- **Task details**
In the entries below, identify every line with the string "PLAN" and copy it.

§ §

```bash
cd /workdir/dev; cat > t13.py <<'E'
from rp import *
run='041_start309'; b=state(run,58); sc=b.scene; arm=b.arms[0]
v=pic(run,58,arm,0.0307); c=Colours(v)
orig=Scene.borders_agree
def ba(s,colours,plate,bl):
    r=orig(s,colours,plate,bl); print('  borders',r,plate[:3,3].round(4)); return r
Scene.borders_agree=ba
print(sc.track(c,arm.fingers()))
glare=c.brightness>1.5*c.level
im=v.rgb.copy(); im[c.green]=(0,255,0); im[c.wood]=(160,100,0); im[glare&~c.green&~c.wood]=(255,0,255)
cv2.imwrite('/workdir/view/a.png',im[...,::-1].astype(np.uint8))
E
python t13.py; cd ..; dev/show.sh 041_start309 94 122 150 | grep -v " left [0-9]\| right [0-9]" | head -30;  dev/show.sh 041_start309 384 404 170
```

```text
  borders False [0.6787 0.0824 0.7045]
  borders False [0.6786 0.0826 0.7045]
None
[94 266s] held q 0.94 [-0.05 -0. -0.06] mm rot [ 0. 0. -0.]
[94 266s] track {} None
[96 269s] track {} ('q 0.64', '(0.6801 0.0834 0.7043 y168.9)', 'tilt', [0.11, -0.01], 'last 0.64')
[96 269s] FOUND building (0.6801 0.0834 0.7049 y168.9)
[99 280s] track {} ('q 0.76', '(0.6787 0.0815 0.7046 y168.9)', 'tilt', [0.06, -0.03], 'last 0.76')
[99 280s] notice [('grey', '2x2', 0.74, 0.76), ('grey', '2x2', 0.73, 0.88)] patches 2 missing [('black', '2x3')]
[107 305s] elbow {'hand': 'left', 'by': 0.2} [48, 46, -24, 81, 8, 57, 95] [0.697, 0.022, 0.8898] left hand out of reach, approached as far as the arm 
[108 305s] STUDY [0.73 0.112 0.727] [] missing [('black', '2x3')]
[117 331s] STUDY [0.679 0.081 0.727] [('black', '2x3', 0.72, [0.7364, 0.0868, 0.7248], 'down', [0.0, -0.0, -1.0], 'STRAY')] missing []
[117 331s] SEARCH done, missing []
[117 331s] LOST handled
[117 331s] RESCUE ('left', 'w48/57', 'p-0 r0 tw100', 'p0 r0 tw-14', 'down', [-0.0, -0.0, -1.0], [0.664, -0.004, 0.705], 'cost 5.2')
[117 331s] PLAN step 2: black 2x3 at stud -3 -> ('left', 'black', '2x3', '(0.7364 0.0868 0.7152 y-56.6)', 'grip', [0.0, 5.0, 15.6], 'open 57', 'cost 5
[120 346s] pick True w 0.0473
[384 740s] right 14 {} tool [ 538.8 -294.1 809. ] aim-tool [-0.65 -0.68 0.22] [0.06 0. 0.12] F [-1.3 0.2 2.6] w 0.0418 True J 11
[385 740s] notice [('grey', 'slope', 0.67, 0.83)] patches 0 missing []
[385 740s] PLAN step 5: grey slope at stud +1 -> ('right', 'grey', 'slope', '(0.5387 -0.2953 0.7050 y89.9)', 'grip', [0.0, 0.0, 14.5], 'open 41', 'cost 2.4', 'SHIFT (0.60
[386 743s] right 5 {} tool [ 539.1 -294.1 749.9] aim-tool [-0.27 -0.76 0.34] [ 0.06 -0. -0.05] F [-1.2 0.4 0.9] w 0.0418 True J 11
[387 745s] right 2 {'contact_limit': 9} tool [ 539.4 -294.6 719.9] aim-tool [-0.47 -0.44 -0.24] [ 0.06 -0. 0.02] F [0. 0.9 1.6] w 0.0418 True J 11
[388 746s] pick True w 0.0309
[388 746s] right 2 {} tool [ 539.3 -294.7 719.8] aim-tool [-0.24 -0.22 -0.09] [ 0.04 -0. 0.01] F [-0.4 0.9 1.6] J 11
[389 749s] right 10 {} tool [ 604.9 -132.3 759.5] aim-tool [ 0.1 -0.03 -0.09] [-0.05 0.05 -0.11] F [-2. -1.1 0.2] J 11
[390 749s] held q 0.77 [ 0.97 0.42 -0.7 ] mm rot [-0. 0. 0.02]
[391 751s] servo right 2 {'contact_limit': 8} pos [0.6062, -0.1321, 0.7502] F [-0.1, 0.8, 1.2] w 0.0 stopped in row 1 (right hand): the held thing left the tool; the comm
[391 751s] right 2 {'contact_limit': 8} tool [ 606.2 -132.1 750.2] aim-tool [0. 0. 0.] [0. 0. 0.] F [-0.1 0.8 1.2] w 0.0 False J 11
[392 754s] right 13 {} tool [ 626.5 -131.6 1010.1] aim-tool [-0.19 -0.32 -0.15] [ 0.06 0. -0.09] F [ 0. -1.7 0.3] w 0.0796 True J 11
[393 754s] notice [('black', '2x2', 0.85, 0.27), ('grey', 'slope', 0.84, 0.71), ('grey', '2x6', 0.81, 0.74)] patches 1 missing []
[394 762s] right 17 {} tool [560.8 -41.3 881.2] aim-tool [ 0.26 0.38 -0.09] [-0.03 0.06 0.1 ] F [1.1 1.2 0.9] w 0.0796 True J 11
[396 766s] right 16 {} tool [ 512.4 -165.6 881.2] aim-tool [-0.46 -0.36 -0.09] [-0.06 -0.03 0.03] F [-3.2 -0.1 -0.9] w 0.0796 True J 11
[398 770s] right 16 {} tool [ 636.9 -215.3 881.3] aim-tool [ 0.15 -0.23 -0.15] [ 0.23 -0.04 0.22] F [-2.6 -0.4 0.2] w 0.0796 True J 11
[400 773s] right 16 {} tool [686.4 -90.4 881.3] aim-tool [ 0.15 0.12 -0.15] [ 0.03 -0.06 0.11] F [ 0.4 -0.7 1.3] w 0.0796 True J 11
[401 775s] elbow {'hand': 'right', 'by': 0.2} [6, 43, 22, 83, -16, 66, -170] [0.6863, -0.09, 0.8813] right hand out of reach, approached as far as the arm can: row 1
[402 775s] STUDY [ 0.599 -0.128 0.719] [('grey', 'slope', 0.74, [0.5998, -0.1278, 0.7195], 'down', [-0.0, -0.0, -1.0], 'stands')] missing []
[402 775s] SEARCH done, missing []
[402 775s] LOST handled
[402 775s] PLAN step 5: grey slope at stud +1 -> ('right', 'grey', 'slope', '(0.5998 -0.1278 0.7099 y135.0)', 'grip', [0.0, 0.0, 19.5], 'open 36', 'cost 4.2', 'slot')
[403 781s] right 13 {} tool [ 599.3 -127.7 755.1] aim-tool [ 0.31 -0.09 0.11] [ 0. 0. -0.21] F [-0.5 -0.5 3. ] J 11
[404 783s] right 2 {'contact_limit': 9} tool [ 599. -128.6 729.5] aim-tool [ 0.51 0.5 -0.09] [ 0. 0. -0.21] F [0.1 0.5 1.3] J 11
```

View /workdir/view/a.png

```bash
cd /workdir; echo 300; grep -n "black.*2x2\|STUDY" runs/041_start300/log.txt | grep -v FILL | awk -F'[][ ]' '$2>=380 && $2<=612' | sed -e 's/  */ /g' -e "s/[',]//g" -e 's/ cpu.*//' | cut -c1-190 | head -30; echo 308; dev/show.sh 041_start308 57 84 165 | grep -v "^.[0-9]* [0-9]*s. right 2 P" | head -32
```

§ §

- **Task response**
[117 331s] PLAN step 2: black 2x3 at stud -3 -> ('left', 'black', '2x3', '(0.7364 0.0868 0.7152 y-56.6)', 'grip', [0.0, 5.0, 15.6], 'open 57', 'cost 5
[385 740s] PLAN step 5: grey slope at stud +1 -> ('right', 'grey', 'slope', '(0.5387 -0.2953 0.7050 y89.9)', 'grip', [0.0, 0.0, 14.5], 'open 41', 'cost 2.4', 'SHIFT (0.60
[402 775s] PLAN step 5: grey slope at stud +1 -> ('right', 'grey', 'slope', '(0.5998 -0.1278 0.7099 y135.0)', 'grip', [0.0, 0.0, 19.5], 'open 36', 'cost 4.2', 'slot')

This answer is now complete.